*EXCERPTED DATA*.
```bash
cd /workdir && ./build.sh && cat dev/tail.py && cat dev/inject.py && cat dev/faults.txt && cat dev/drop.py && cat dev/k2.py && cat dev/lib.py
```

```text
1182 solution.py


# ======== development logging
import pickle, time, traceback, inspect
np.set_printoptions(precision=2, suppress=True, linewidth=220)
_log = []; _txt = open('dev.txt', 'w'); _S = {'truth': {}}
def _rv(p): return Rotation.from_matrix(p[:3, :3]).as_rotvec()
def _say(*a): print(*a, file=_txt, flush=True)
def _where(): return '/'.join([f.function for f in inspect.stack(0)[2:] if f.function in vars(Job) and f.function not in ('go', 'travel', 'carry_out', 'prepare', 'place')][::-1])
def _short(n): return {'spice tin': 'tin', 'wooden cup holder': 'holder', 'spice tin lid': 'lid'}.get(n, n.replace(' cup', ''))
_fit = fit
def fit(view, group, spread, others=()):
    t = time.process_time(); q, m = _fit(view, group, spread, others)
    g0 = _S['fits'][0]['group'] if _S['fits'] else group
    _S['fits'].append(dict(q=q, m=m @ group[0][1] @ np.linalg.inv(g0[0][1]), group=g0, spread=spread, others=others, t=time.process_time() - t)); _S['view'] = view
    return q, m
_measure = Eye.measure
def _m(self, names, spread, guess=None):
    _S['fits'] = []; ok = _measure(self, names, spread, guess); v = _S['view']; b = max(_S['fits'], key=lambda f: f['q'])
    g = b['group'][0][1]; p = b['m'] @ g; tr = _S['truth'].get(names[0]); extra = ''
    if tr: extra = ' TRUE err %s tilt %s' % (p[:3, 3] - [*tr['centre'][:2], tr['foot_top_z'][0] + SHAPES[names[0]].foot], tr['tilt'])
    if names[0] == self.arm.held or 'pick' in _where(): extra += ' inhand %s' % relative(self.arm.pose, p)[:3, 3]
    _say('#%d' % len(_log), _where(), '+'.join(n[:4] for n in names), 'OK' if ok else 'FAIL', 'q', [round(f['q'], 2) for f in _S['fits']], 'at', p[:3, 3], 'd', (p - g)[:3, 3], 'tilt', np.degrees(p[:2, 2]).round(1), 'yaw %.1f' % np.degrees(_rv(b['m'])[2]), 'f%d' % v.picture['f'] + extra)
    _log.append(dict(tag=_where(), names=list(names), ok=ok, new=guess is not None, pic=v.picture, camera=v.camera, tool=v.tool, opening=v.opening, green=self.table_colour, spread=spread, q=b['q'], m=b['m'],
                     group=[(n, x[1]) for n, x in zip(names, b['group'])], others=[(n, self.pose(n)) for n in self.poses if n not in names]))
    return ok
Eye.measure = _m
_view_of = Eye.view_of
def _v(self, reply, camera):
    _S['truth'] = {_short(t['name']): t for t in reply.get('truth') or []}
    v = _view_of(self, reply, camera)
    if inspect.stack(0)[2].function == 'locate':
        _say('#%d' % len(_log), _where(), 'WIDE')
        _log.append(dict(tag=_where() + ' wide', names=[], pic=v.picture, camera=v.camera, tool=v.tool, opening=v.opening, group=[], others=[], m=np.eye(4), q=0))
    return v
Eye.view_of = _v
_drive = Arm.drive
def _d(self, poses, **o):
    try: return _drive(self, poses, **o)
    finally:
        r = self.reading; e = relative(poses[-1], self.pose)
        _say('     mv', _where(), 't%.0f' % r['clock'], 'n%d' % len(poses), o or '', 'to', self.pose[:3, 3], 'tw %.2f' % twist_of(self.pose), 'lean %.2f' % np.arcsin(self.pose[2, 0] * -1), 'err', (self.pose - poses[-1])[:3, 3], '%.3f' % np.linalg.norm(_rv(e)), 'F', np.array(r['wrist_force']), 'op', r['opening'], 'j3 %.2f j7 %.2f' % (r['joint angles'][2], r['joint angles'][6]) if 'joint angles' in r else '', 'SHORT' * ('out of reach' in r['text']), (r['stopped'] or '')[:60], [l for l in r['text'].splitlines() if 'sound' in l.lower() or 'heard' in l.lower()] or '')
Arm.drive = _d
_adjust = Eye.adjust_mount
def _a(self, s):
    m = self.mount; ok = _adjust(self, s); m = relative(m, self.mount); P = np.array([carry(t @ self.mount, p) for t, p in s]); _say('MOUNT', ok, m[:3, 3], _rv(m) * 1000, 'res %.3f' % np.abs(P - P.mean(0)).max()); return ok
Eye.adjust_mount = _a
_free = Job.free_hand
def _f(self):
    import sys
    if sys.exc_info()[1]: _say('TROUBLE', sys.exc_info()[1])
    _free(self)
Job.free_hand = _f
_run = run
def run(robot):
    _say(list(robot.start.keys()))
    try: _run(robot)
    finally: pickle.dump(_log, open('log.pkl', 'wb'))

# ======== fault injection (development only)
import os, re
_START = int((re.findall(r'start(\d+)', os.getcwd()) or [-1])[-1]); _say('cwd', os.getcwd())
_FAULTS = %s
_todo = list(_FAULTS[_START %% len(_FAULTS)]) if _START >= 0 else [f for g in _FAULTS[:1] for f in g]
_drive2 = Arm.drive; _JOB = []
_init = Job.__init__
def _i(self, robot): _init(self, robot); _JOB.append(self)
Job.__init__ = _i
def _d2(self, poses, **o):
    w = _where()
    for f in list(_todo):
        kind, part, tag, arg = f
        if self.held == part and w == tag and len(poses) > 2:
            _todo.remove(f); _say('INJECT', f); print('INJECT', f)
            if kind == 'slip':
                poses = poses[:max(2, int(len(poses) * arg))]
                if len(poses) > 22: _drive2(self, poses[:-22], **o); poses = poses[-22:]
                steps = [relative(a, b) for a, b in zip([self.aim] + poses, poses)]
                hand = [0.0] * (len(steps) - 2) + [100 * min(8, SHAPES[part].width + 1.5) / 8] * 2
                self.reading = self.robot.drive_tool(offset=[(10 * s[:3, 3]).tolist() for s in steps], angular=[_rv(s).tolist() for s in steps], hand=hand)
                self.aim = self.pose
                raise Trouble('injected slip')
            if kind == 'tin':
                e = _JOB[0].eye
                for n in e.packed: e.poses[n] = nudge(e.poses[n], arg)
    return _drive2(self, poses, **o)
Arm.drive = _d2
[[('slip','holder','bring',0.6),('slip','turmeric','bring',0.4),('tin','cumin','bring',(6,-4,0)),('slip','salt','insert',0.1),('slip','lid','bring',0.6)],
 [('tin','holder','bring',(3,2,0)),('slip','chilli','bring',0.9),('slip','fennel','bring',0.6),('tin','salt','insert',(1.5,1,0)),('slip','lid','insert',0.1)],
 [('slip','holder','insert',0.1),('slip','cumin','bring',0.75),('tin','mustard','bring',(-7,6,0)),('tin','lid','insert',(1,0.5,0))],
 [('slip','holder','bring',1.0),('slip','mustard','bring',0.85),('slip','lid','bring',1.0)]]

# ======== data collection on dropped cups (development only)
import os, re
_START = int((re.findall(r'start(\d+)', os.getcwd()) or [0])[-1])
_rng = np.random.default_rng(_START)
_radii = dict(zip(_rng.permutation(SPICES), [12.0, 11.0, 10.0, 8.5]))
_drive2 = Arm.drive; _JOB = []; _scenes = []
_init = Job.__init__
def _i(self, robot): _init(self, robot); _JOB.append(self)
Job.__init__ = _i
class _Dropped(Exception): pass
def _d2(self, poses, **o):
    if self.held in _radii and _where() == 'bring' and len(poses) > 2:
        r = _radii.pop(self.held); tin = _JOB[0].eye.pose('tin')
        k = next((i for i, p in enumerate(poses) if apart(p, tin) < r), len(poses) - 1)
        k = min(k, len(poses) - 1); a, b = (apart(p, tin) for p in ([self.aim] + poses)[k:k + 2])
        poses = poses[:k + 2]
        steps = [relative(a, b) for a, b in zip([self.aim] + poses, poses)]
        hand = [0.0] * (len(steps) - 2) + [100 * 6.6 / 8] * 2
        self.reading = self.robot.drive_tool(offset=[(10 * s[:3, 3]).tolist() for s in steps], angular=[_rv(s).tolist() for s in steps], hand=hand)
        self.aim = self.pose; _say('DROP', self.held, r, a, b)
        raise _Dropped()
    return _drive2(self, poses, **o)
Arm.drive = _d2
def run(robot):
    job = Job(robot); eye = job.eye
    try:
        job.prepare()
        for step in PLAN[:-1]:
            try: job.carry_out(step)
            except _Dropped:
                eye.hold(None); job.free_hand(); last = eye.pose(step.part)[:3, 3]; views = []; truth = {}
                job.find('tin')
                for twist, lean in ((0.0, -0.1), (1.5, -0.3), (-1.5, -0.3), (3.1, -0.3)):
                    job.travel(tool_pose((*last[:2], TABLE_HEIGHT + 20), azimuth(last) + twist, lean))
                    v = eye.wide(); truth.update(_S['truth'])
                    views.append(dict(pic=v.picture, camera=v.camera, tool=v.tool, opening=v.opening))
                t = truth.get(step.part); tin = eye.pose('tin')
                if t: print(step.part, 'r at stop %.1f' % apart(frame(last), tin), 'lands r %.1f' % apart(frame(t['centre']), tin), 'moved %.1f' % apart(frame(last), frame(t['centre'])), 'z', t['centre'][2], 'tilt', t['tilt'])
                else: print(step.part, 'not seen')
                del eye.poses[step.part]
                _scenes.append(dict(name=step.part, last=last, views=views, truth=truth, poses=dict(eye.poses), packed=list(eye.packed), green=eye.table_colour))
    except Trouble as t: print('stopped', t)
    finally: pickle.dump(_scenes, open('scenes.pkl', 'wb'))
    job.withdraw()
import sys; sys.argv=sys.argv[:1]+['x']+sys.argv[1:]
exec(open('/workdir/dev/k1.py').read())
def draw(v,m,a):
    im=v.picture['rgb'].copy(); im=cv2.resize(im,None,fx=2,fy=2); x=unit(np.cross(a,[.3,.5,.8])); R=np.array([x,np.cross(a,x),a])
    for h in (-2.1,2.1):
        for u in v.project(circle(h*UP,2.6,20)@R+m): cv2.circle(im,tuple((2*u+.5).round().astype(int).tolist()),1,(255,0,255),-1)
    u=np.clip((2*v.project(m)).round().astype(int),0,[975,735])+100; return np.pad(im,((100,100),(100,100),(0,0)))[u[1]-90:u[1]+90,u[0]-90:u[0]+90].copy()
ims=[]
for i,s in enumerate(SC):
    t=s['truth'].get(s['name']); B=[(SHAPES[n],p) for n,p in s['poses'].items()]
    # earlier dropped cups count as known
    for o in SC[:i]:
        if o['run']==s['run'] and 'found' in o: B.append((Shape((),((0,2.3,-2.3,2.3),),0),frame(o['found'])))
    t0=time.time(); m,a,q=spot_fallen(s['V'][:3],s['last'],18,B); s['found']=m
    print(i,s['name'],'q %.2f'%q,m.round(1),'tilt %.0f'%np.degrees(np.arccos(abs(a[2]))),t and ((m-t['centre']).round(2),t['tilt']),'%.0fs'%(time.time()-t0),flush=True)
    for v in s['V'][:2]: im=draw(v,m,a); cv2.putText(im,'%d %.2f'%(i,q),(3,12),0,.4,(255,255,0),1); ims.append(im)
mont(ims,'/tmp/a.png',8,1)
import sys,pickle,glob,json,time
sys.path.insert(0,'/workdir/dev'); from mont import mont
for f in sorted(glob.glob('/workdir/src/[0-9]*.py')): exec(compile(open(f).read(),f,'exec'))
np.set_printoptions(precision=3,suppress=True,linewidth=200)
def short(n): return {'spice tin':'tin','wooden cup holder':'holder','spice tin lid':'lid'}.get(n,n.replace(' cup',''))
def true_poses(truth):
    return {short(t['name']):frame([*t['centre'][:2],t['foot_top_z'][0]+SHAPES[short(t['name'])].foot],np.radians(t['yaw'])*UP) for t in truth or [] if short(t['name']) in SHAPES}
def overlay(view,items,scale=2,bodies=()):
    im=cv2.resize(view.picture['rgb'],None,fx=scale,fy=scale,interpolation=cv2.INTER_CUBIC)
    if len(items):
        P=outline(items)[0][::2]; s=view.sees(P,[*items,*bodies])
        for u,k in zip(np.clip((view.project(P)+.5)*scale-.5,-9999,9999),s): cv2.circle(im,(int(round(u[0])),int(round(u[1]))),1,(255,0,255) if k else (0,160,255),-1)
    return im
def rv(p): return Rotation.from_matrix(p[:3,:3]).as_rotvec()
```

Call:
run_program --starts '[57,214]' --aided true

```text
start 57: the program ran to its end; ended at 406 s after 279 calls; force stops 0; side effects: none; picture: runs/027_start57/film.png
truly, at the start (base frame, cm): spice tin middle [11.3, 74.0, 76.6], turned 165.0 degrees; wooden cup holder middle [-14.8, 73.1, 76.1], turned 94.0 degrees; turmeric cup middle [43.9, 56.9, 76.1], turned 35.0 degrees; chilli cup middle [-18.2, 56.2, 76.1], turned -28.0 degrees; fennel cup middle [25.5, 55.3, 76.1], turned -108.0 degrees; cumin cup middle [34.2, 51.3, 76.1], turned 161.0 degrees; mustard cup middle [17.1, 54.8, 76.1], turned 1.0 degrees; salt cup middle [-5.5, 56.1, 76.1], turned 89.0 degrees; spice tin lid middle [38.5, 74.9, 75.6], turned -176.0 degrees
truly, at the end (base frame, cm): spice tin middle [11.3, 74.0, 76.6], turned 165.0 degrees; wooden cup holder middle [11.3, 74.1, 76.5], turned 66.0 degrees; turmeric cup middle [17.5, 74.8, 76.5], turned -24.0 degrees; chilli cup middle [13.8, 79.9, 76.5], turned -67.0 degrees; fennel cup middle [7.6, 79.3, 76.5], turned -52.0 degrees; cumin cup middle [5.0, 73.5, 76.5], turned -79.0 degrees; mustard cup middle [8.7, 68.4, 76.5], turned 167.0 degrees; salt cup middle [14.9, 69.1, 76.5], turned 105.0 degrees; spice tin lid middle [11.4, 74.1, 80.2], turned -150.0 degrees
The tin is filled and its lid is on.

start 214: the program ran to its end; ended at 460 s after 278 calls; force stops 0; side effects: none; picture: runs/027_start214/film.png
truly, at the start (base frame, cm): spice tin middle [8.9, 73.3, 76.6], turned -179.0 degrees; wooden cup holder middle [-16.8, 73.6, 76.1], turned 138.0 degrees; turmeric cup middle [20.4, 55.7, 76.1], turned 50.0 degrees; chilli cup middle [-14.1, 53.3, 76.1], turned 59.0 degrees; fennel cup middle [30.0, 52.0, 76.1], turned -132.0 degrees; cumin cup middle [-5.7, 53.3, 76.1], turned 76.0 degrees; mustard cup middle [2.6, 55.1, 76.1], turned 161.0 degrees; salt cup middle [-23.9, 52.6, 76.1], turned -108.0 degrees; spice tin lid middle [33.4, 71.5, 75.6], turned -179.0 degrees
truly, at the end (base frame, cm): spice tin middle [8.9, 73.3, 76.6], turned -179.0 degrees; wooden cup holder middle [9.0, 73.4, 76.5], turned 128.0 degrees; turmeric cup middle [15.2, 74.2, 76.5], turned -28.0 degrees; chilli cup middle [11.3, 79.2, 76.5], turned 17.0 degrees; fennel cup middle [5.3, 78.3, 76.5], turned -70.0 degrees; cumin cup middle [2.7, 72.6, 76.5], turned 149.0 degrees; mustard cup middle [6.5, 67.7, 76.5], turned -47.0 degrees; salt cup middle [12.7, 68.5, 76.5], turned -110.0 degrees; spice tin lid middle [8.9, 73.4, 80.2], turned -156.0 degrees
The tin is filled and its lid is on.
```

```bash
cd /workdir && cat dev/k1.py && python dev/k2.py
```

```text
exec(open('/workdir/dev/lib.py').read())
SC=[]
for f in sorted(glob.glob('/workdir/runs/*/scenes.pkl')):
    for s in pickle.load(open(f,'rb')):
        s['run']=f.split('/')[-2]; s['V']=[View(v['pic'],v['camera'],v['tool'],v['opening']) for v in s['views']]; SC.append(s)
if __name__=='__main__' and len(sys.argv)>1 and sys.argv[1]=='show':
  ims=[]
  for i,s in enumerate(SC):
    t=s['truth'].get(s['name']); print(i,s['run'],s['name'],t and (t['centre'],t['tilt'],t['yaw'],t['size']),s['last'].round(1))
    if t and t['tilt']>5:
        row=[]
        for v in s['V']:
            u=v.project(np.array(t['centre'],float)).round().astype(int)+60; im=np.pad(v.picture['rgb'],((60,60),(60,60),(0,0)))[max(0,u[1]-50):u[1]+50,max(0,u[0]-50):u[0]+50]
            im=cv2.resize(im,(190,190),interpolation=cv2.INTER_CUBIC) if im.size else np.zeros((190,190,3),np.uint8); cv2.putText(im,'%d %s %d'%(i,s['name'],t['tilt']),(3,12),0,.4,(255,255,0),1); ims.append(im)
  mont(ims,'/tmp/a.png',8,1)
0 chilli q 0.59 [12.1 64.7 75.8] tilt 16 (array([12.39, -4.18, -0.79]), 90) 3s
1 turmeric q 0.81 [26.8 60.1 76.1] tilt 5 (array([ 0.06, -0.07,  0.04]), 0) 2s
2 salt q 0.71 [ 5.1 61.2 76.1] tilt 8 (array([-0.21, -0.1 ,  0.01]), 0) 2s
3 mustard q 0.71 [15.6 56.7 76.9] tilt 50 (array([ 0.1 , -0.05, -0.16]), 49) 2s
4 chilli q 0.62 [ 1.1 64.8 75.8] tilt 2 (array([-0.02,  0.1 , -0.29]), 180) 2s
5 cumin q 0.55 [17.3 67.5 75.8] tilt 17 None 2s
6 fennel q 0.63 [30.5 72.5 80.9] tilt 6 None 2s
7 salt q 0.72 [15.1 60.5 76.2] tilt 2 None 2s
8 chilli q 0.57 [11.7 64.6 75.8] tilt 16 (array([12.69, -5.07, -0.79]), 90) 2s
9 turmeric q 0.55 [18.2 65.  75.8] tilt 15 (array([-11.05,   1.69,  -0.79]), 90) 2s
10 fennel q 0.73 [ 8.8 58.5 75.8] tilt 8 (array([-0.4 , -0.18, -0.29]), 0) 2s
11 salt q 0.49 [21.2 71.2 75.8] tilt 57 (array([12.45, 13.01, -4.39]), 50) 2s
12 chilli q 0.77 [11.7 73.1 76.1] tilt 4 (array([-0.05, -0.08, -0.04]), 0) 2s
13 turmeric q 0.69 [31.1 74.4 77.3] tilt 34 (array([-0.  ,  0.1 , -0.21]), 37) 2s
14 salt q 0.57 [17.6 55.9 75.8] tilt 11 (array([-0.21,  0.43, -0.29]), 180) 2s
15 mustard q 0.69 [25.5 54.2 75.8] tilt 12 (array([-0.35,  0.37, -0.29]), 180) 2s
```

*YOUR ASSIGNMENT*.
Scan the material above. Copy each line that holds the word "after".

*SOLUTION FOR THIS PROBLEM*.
start 57: the program ran to its end; ended at 406 s after 279 calls; force stops 0; side effects: none; picture: runs/027_start57/film.png
start 214: the program ran to its end; ended at 460 s after 278 calls; force stops 0; side effects: none; picture: runs/027_start214/film.png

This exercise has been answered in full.